Pada hari akan pindah, anggota-anggota
jemaat sudah berkumpul untuk mengucapkan selamat jalan dan tinggal satu peti
yang belum diangkat ke atas kereta. Tiba-tiba nyonya Fawcett menangis lalu
berkata kepada suaminya : “John, saya tidak kuat untuk meninggalkan jemaat ini!”
Pendeta John Fawcett juga menjadi sedih sambil mengatakan: “Saya juga tidak
kuat!” Segala barang-barang diturunkan dan mereka kembali masuk ke rumah.
Dalam satu khotbahnya John
Fawcett memperkenalkan syair ini kepada jemaatnya, kemudian diterbitkan dalam
kumpulan syairnya sebanyak 166 buah. Fawcett melayani di jemaat yang terdiri
dari orang-orang sederhana itu selama lima puluh tahun lebih. Ia terkenal
sebagai pendeta yang pandai berkhotbah. Pada tahun 1777 ia membuka sekolah
pendeta. Pada tahun 1793 ia diminta menjadi pimpinan sekolah pendeta di
Bristol, Inggris, tetapi permintaan itu ditepisnya. Ia menulis cukup banyak
buku mengenai berbagai segi kehidupan kristiani yang sangat digemari pembaca.
Sebagai penghargaan atas
pengabdiannya dan buah-buah pikirannya, pada tahun 1811 Brown University di
Amerika Serikat menganugerahkan Doktor Kehormatan kepadanya. Namun demikian ia
tetap melayani di tengah jemaat sederhana itu sampai ia meninggal tahun 1817
karena serangan otak. Sungguh, kehidupan dan pelayanan John Fawcett ini adalah suatu
contoh pengabdian kerohanian yang menepiskan ambisi dan kemapanan hidup.
Pengarang lagunya, Hans Georg
Nageli, lahir tahun 1773 di Zurich, Swiss. Ia seorang penerbit musik dan
menjadi ketua lembaga untuk pengembangan musik di Swiss. Ia diakui sebagai
seorang perintis pendidikan musik.
Nyanyian ini judul aslinya Blest Be the Tie That Binds, yang
kemudian diterjemahkan oleh Yamuger menjadi “Alangkah Indahnya” (KJ 448).
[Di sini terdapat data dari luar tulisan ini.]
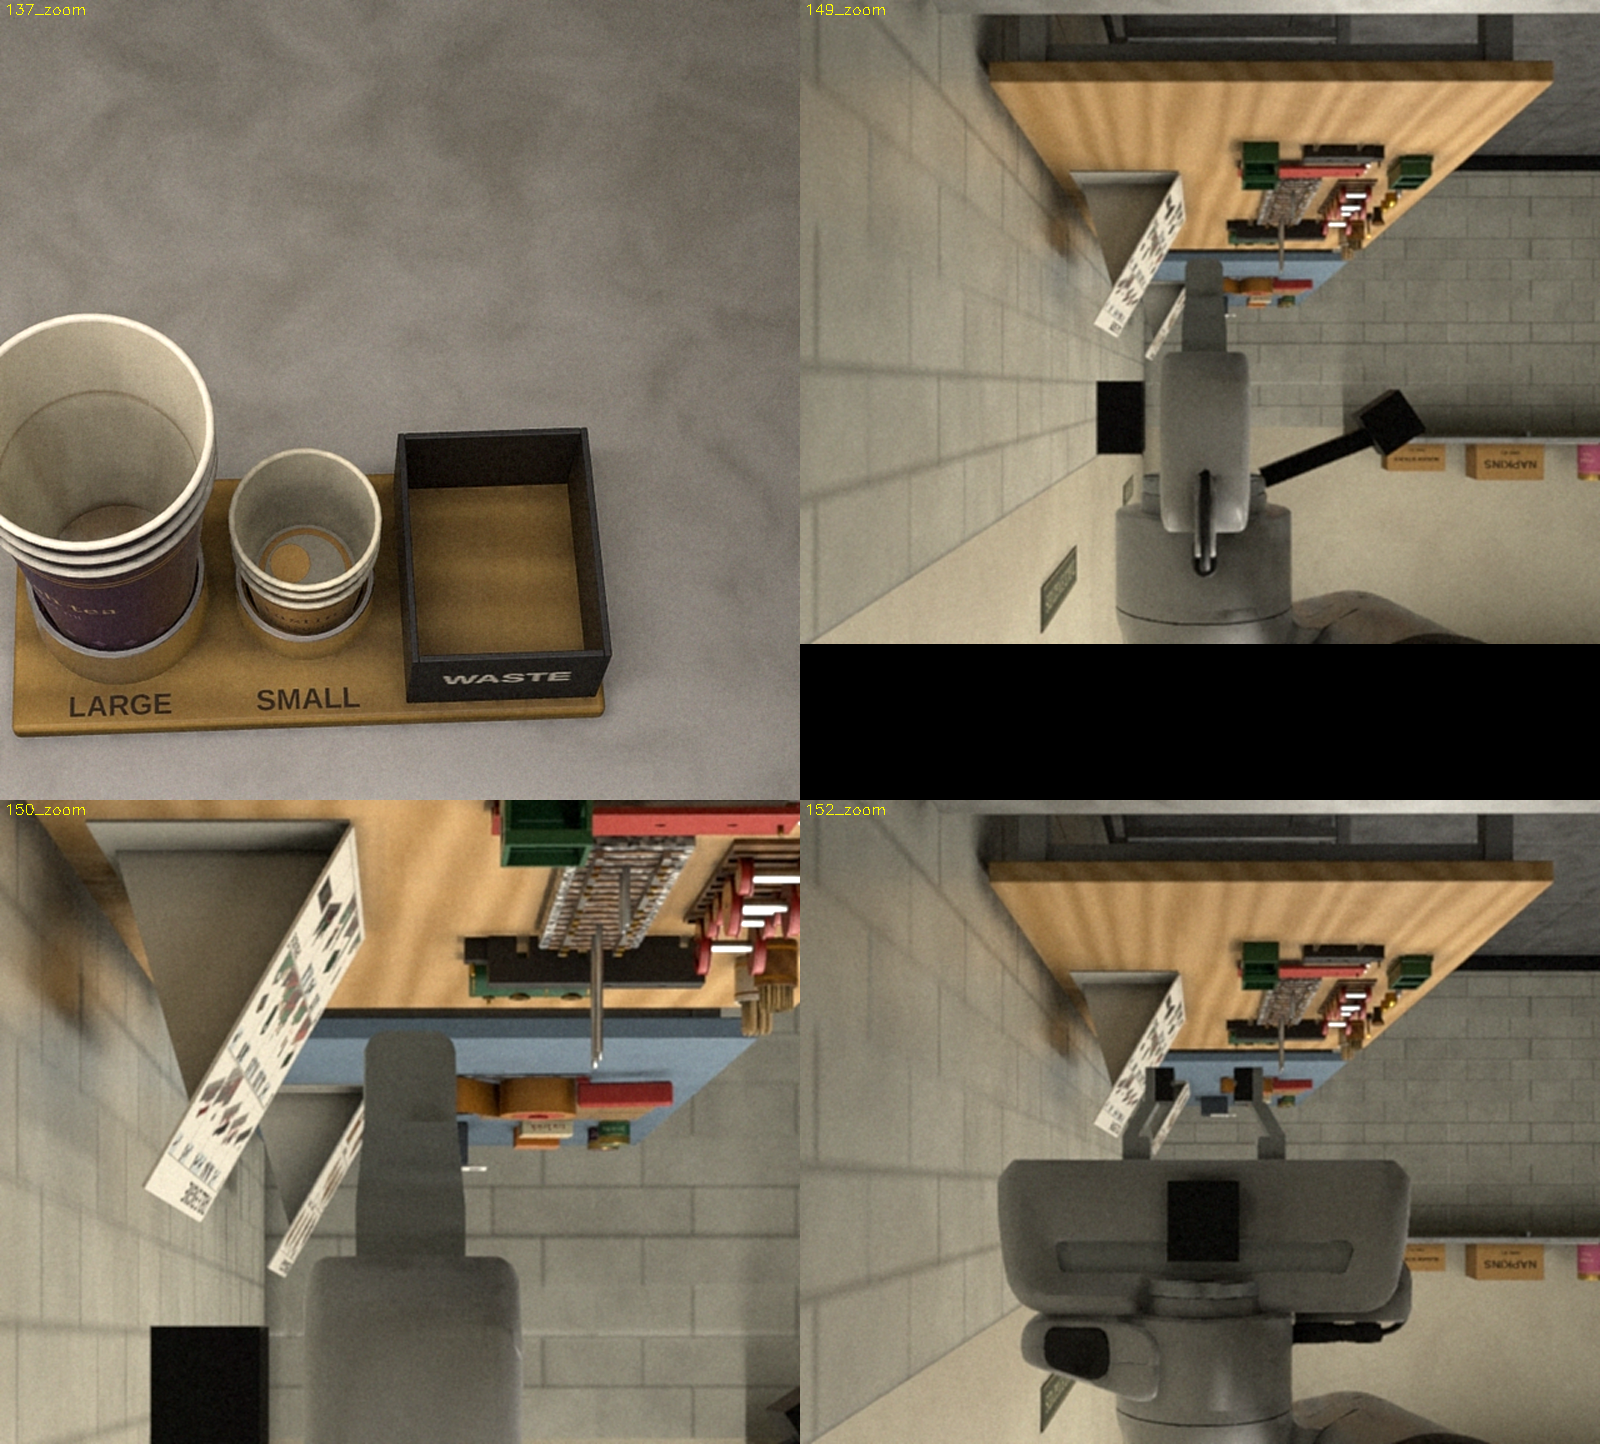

Kisah dari lagu
ini begitu indah, dimana ada begitu banyak orang mencari “keuntungan” dari
persekutuan, Fawcett malah mengorbankan “keuntungan pribadinya” semata bagi
banyak orang (jemaat).
Fawcett menaruh kesetiaan pada
persekutuannya, kita pun diajak untuk setia di dalam persekutuan dimana Tuhan
menaruh kita. Sebagaimana Allah, yang memanggil kamu kepada persekutuan dengan
Anak-Nya Yesus Kristus, Tuhan kita adalah setia (1 Korintus 1:9)
Semoga kita pun dapat melihat
teladan yang baik ini di dalam Persukutuan dimana kita terlibat di dalamnya.
Selamat Bersekutu di dalam Tuhan!
Ibrani
10:24-25
‘24Dan marilah kita saling
memperhatikan supaya kita saling mendorong dalam kasih dan pekerjaan baik.
25Janganlah kita menjauhkan diri dari pertemuan-pertemuan ibadah kita, seperti
dibiasakan oleh beberapa orang, tetapi marilah kita menasihati,dan semakin
giat, melakukannya menjelang hari Tuhan yang mendekat.